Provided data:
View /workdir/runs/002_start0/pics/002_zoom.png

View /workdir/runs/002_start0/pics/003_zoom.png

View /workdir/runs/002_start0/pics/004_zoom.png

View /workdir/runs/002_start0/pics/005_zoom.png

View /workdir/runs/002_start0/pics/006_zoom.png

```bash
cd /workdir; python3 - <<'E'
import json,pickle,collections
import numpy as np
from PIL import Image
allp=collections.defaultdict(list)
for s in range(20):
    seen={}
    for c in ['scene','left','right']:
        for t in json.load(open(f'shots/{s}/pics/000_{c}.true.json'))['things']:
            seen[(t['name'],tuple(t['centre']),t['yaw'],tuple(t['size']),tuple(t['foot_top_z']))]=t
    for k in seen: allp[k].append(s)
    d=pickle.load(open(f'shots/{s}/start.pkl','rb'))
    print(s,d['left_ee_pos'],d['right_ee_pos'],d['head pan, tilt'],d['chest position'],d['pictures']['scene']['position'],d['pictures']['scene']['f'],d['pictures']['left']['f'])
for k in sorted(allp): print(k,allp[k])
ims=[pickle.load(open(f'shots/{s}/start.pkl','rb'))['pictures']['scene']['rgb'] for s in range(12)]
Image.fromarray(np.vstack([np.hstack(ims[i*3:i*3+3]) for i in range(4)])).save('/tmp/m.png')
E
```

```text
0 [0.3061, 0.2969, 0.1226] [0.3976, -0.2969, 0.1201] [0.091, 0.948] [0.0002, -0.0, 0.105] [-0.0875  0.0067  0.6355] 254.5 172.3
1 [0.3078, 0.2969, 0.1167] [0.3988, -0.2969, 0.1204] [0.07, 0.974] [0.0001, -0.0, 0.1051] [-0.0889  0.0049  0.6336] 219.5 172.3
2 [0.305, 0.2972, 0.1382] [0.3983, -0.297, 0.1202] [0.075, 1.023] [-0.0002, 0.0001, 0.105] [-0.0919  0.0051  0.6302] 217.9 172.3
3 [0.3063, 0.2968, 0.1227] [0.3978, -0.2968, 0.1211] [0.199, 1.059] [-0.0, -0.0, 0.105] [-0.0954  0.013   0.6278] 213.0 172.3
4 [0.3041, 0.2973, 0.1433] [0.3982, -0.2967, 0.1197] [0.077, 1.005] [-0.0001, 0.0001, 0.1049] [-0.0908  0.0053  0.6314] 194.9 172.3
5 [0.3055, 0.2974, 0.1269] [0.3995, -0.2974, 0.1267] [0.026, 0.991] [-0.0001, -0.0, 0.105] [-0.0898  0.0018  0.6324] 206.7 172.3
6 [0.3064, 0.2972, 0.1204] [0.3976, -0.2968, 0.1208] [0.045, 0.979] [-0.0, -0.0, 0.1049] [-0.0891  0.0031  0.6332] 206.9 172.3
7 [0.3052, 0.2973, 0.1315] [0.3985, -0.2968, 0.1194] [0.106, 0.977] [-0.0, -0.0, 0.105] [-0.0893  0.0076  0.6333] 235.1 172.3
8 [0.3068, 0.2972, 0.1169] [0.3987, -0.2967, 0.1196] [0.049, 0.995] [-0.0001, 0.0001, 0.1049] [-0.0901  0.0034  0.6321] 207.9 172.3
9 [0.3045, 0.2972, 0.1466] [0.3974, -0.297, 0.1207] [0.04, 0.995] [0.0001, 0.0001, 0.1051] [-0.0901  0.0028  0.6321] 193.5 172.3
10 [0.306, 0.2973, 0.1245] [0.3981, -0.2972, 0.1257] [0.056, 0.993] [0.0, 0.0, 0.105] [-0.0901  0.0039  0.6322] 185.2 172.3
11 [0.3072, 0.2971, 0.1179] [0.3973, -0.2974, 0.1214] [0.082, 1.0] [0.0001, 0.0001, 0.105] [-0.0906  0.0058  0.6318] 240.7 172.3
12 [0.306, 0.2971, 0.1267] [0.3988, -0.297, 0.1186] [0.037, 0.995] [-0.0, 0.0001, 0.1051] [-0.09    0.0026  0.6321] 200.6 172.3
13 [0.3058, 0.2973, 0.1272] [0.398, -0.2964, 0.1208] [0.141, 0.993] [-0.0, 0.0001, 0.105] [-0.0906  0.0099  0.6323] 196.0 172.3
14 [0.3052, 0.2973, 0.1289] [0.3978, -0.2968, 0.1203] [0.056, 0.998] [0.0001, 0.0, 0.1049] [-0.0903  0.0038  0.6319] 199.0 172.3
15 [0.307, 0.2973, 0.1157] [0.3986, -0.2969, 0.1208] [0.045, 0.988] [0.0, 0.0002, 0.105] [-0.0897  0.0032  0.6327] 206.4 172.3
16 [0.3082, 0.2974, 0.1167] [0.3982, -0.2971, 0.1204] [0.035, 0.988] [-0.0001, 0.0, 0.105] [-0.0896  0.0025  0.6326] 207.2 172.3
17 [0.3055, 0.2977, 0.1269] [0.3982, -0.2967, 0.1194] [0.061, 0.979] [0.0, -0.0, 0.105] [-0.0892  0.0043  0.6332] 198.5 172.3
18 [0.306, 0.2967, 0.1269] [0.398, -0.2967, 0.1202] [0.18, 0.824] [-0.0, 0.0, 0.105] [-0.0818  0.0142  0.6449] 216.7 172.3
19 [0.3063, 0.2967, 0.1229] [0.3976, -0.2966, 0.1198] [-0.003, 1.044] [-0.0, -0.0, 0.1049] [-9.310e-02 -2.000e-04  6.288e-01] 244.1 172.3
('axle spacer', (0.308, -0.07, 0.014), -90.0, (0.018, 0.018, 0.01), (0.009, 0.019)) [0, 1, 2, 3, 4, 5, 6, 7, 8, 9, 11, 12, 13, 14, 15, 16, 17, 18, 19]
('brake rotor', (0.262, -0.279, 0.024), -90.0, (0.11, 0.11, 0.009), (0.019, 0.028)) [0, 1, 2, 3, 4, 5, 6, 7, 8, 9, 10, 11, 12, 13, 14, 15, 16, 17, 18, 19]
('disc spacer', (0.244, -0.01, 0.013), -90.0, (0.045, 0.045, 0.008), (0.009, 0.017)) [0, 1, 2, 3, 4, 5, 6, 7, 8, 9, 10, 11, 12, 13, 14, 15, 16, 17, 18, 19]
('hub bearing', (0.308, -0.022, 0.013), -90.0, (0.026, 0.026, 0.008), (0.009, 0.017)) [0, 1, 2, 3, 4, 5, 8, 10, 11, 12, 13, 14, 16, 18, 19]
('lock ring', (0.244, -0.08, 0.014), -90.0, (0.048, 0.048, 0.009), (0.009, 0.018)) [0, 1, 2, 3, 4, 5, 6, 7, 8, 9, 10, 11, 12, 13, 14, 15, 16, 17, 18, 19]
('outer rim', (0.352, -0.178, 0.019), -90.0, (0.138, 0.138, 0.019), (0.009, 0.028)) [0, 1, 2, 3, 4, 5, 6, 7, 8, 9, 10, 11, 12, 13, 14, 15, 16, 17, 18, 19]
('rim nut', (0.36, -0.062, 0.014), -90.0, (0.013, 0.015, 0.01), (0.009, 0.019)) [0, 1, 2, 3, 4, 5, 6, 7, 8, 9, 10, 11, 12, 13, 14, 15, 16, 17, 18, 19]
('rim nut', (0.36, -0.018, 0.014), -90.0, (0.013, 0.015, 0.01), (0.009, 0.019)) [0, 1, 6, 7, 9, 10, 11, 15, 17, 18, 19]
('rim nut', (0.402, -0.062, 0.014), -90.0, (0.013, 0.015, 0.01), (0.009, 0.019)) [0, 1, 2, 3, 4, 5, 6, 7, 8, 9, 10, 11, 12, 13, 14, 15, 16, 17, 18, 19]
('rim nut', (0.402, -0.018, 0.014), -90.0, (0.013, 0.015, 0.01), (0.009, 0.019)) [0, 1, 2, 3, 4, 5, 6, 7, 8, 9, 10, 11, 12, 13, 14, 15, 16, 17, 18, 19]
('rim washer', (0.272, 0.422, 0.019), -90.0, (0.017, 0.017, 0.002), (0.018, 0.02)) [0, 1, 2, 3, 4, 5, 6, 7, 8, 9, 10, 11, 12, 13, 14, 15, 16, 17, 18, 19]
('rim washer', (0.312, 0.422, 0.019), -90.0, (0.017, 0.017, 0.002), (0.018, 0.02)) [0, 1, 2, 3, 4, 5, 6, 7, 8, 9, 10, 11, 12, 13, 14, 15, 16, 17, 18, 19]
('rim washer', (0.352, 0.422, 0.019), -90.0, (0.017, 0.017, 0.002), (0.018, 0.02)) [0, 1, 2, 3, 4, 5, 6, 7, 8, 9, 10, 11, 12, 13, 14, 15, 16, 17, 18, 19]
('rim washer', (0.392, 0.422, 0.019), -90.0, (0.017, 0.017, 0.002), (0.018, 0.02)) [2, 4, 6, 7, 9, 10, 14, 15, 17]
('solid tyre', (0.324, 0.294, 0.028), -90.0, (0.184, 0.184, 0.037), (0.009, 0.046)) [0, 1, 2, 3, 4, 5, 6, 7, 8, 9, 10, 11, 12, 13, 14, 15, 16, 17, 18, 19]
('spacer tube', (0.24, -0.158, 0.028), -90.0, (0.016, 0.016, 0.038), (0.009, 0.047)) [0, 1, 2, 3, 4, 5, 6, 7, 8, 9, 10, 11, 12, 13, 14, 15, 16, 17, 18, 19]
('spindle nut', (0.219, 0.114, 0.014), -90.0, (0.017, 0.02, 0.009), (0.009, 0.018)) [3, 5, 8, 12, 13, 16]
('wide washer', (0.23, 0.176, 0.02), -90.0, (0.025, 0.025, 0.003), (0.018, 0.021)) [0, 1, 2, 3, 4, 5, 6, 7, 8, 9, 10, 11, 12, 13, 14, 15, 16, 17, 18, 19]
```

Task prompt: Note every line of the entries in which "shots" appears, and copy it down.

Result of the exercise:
        for t in json.load(open(f'shots/{s}/pics/000_{c}.true.json'))['things']:
    d=pickle.load(open(f'shots/{s}/start.pkl','rb'))
ims=[pickle.load(open(f'shots/{s}/start.pkl','rb'))['pictures']['scene']['rgb'] for s in range(12)]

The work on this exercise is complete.